FBI agents and New York City Police Department (NYPD) investigate a pickup truck used in an attack on the West Side Highway in lower Manhattan in New York City, U.S., November 1, 2017 - REUTERS/Brendan McDermid
NEW YORK - 1 November 2017: An Uzbek immigrant suspected of killing eight people in New York City by crashing a truck through a crowd on a bike path followed online plans from Islamic State and left a note saying the militant group would "endure forever," police said on Wednesday.
Police said they had interviewed Sayfullo Saipov, 29, who is in hospital after an officer shot him, ending the riverfront rampage. They said he appeared to have been planning the attack for weeks and that investigators recovered notes and knives at the scene.
"The gist of the note was that the Islamic State would endure forever," New York Deputy Police Commissioner John Miller told a news conference. "He appears to have followed almost exactly the instructions that ISIS has put out on its social media channels to its followers."
The attack was the deadliest on New York City since Sept. 11, 2001, when suicide hijackers crashed two jetliners into the World Trade Center, killing more than 2,600 people.
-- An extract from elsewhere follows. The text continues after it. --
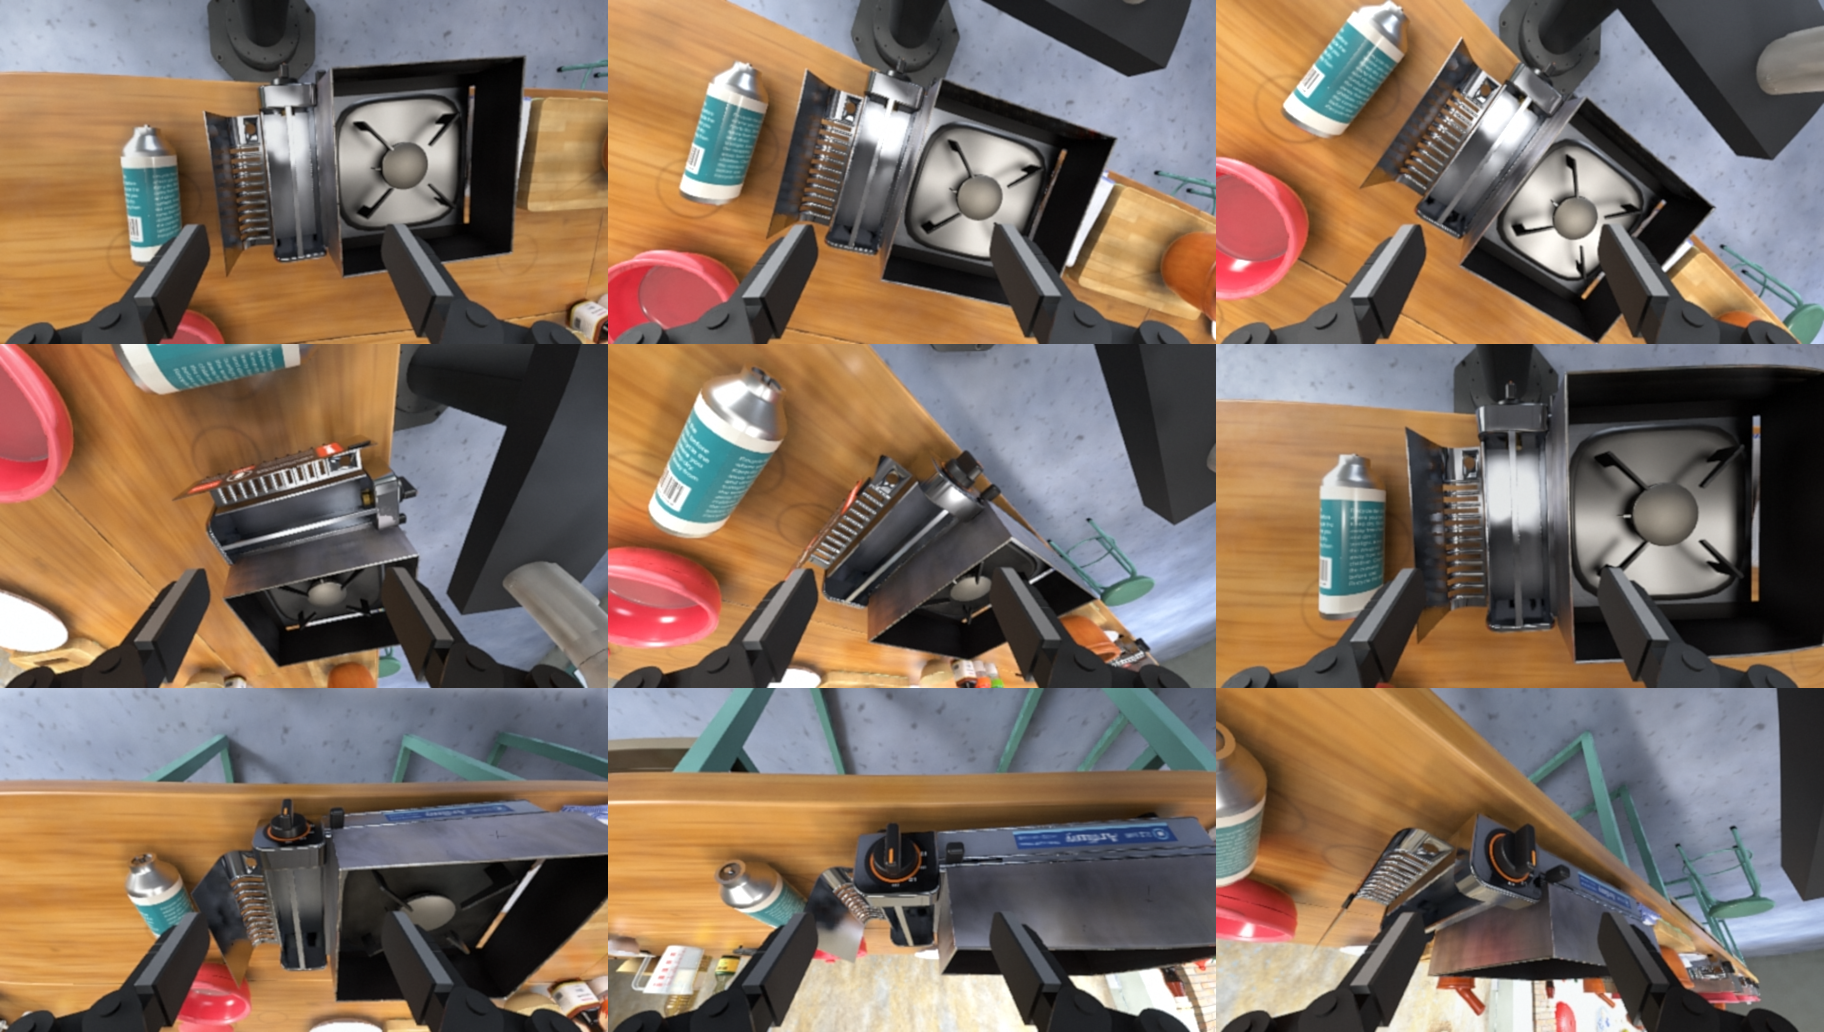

A further 12 people were injured, some critically, in Tuesday's attack.
Similar assaults using vehicles as weapons took place in Spain in August and in France and Germany last year.
Saipov allegedly used a pickup truck rented from a New Jersey Home Depot Inc store to run down pedestrians and bicyclists on the path before slamming into the side of a school bus.
He then exited the vehicle brandishing what turned out to be a paint-ball gun and a pellet gun before a police officer shot him in the abdomen.
The suspect underwent surgery for gunshot wounds at Bellevue Hospital.
Saipov reportedly lived in Paterson, New Jersey, a one-time industrial hub about 25 miles (40 km) northwest of lower Manhattan.
TRUMP: 'SEND HIM TO GITMO'
U.S. Senator Lindsey Graham urged authorities to treat Saipov as an enemy combatant, a move that would allow investigators to question the man without him having a lawyer present.
U.S. President Donald Trump said he would be open to transferring Saipov to the military prison at Guantanamo Bay, Cuba, where other suspects including alleged Sept. 11 plotters are held.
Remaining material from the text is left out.